In my talk I will report on a long-term ethnography of Filipina migrant
mothers in the UK and their children who remain in the Philippines
(2007-2010 with a follow-up in 2012-13). By contrasting the perspectives
of migrants and their left-behind children I observe that the
communicative environment of ‘polymedia’ cannot solve thes ocial
problems of relationships or of prolonged separation. However, I will
argue that new media have profound consequences for the ways migrants
and their families experience and manage long distance relationships.
The arrival of smartphones has further accentuated the mediation of
these relationships by introducing new forms of ‘ambient co-presence’
(Madianou, 2014). Moreover, new communication technologies can have
further unexpected consequences (for example, contributing to the
justification of decisions relating to migration and settlement)
pointing to a wider transformation of the phenomenon of migration.

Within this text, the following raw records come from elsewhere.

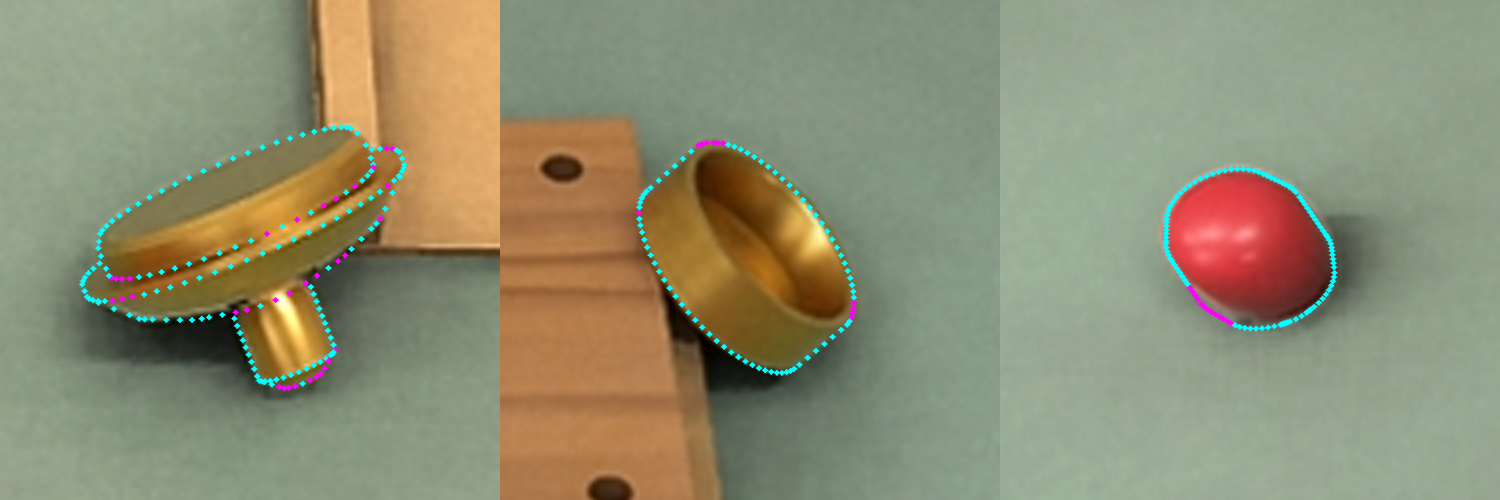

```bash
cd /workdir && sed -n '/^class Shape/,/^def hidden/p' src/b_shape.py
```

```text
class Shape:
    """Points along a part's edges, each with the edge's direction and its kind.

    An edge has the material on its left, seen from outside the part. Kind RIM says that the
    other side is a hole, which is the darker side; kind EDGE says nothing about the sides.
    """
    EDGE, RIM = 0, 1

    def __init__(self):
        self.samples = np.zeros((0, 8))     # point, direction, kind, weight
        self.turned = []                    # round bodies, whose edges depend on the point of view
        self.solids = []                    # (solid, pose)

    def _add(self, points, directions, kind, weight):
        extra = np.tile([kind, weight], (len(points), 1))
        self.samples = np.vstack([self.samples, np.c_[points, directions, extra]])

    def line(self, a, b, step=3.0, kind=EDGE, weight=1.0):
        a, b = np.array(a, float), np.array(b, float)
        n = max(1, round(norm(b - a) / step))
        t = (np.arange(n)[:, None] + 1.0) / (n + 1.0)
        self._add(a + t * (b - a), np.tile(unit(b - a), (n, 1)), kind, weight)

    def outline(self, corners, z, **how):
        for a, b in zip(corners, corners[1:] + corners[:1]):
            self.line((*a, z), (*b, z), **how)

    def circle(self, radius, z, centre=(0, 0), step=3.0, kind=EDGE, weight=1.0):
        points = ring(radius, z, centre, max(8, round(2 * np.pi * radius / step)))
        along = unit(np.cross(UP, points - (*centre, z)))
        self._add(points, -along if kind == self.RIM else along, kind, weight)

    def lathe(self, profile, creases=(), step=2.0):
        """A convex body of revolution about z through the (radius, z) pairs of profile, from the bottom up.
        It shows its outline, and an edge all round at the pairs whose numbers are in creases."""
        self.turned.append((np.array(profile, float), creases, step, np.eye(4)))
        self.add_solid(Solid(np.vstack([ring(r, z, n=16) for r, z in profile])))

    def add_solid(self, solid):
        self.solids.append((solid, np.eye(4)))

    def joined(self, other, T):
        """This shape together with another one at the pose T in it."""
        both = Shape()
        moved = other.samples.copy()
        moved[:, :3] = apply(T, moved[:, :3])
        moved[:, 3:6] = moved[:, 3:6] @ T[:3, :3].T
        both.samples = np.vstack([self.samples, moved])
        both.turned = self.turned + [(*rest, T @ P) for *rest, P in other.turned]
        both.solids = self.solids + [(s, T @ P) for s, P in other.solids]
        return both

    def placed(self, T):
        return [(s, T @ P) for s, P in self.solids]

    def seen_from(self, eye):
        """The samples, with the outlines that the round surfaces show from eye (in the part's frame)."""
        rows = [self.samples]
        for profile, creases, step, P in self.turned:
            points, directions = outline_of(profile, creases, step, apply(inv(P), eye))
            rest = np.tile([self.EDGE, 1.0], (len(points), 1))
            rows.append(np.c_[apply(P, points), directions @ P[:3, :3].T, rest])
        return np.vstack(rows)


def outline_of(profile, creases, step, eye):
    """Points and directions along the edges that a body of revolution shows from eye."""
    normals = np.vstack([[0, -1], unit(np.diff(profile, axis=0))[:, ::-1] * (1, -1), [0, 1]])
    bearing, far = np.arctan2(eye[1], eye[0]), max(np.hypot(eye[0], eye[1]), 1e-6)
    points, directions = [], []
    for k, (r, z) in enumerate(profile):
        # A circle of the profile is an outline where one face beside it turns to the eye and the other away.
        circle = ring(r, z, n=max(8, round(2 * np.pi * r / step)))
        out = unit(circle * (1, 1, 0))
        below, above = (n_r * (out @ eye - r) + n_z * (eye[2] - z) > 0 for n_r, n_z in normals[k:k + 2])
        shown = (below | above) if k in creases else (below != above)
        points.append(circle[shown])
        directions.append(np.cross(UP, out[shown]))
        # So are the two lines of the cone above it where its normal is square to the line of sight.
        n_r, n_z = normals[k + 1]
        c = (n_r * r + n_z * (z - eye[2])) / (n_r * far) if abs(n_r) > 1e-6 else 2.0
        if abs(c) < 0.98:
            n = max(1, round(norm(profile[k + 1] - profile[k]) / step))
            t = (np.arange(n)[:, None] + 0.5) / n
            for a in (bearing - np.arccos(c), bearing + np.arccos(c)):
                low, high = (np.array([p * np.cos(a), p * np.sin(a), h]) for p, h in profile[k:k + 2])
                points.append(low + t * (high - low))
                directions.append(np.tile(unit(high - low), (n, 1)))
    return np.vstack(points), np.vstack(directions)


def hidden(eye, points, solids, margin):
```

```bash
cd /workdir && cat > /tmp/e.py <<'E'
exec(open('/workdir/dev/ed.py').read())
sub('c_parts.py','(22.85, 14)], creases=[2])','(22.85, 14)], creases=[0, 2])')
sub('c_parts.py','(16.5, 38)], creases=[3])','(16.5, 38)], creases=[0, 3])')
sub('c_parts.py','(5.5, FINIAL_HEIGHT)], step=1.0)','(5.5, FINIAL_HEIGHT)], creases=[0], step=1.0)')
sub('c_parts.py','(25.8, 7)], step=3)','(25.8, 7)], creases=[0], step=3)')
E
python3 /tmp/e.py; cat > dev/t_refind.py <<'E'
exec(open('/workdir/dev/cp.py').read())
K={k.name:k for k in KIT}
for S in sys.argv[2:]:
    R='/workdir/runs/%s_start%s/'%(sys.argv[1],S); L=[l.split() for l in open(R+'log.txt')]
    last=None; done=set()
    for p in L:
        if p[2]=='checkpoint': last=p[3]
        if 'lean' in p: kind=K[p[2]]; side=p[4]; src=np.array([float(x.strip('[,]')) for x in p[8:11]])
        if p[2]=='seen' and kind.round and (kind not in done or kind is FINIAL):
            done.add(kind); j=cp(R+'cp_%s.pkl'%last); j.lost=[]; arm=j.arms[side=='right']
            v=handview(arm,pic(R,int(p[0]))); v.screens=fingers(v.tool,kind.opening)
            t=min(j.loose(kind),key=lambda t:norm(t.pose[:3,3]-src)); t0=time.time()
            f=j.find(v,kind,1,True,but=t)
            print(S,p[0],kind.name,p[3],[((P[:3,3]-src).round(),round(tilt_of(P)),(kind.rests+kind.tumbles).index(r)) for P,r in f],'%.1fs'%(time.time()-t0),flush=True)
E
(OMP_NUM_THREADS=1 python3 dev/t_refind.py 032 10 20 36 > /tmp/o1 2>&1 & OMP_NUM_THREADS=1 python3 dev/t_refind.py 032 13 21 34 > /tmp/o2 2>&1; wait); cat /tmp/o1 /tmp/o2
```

Mirca Madianou is Senior Lecturer in Media and Communications at
Goldsmiths, University of London. She previously taught at the
Universities of Cambridge (2004-2011) and Leicester (2011-13). Between
2007-2011 she was PI on the ESRC project ‘Migration, ICTs and
transnational families’. She is the author of Mediating the Nation:
news, audiences and the politics of identity (2005) and Migration and
New Media: transnational families and polymedia (with Daniel Miller,
2011) and the co-editor of Ethics of Media (with Nick Couldry and Amit
Pinchevski, 2013). Her current research examines the social consequences
of new media environments in non-Western contexts, focusing specifically
on migrant networks and transnational family communication.